Chris Hoffman is a technology writer and all-around computer geek. He's as at home using the Linux terminal as he is digging into the Windows registry. Connect with him on Google+.

  • Published 10/15/12

Comments (18)

  1. Hitesh Chavda

    Nice Info. Thanks

  2. Collin

    Don’t forget .xxx :)

  3. John Stamos

    Yeah… you like that .xxx don’t ya Collin… let’s not forget about .xxx for Collin and his rosey palm and the five fingers!! Lol

  4. Sirmentio

    Lol Thats Interesting to have so many domains.

  5. Bernard

    Some of the newer tlds are very expensive so they may not be as popular as suggested.

  6. Jim

    There was a lot of debate at ICANN conferences about the new TLD’s.

    The new TLD’s will provide a lot of money for:
    1) domain registrars
    2) lawyers
    3) lawyers
    4) lawyers

  7. JonK

    So, how long before we see a .1337 ? :-P

  8. gesti

    just as an interesting info if anyone would like there own TLD then here are the two main requirements:
    1. “Any established public or private organization anywhere in the world can apply to create and operate a new generic Top-Level Domain (gTLD) registry.

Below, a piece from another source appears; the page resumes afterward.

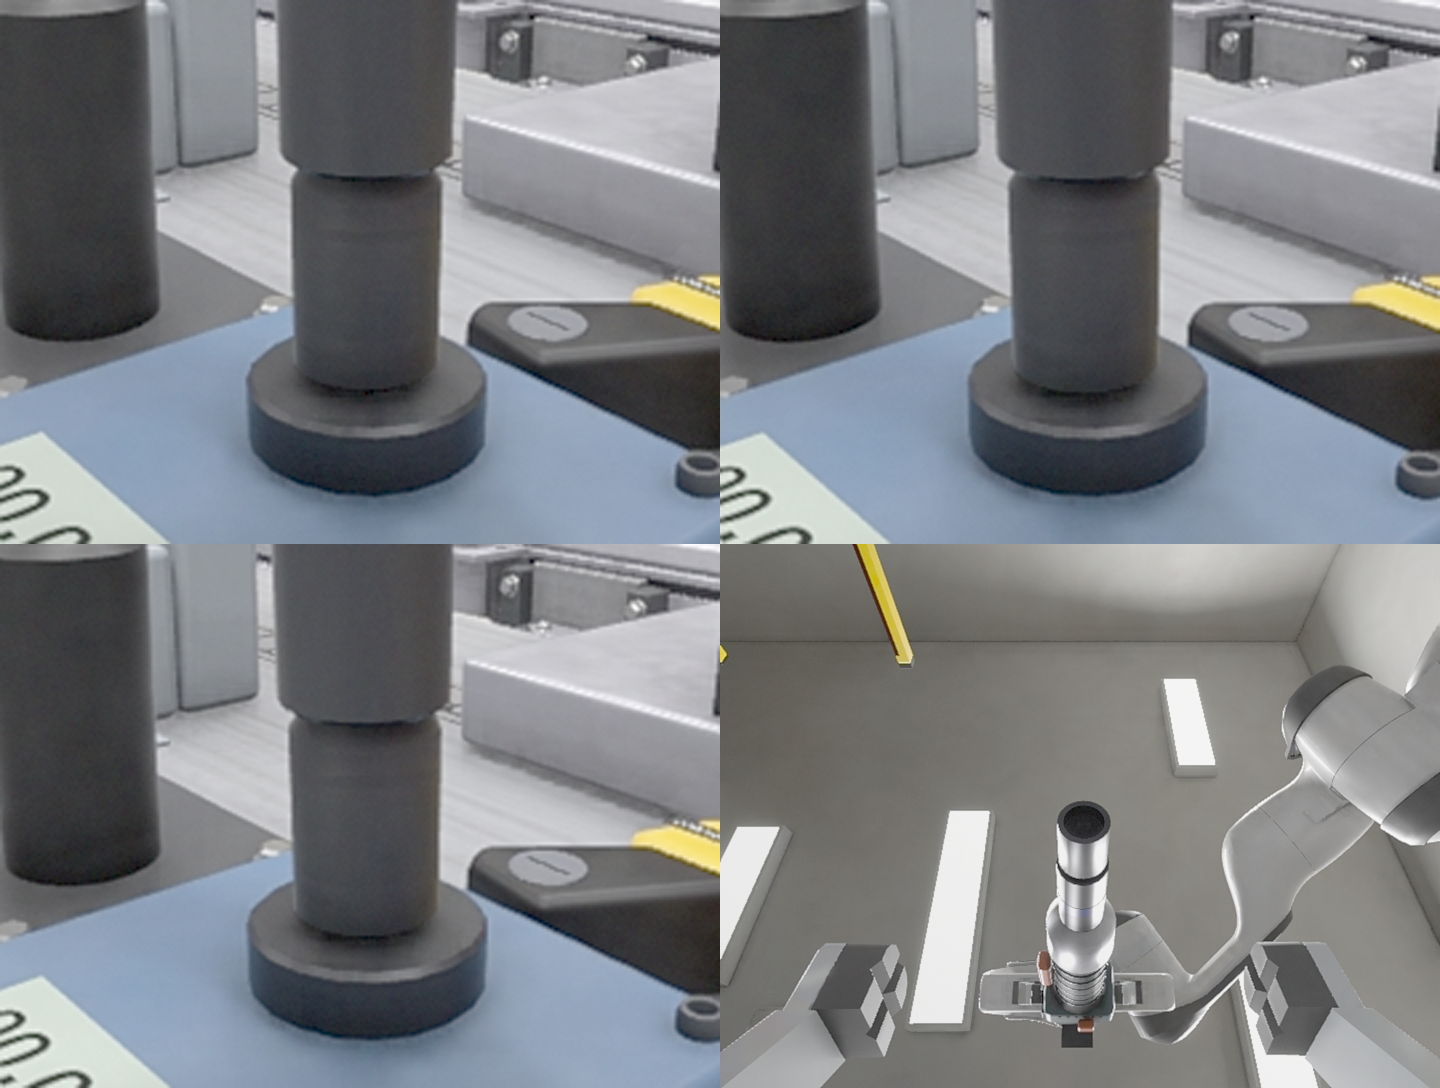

Applicants will need to demonstrate the operational, technical and financial capability to run a registry and comply with additional specific requirements.”
    2. “The evaluation fee is US$185,000. Applicants will be required to pay a US$5,000 deposit fee per requested application slot when registering.”
    Source: https://crm-gtld.icann.org/portal-icann/index.php?action=DetailView&module=KBDocuments&offset=1&id=ad5703ee-0e54-11e1-b379-001ec956ae79

  9. Ruja

    @Jim: Good one sir!

  10. Citrus Rain

    Submitted this comment a few hours ago, didn’t show up, tried again, said it was a duplicate. Since it’s still not there, I’ll try again.
    ———————

    They should have opened the application process to the public and allowed groups of people to vote on more of them.

    Imagine fandom based TLDs.

    .whovian
    .brony
    .deathstar
    .avatar

    etc…

  11. imanoldgoat

    Hey, ICANN. I can’t keep up with all these new dots. What’s next? ” I can.can”, for Parisian Night Spots? Baa!

  12. Shorah

    How does one get a TLD? Does anyone know about the price and process?

    Thanks,

    Shorah

  13. spike

    Price = a lot (several hundred thousand USD, according to one source I saw a bit back).

  14. Vivek

    There is even more to it..

    there are domains like .nz , .in, .au , .ca , etc

    These are country specific domains itself.
    For eg.
    .nz is for New Zealand
    .in is for India
    .au is for Australia
    .ca is for Canada

  15. SAud

    nIce onE

  16. nazish

    nice cognition.

  17. notch

    um what about .los
    . for losers
    THHEEEE

  18. Dilbert

    I wonder how long it will take for the cyber-squatters to grab all the easy to spell TLD names and put them on Ebay for a king’s ransom? If ICANN wanted to do something constructive they should require applicants for TLD’s to demonstrate they intend to use them to support their business or activity, not just sit on them and rip people off for something they should be able to access for $45 per year.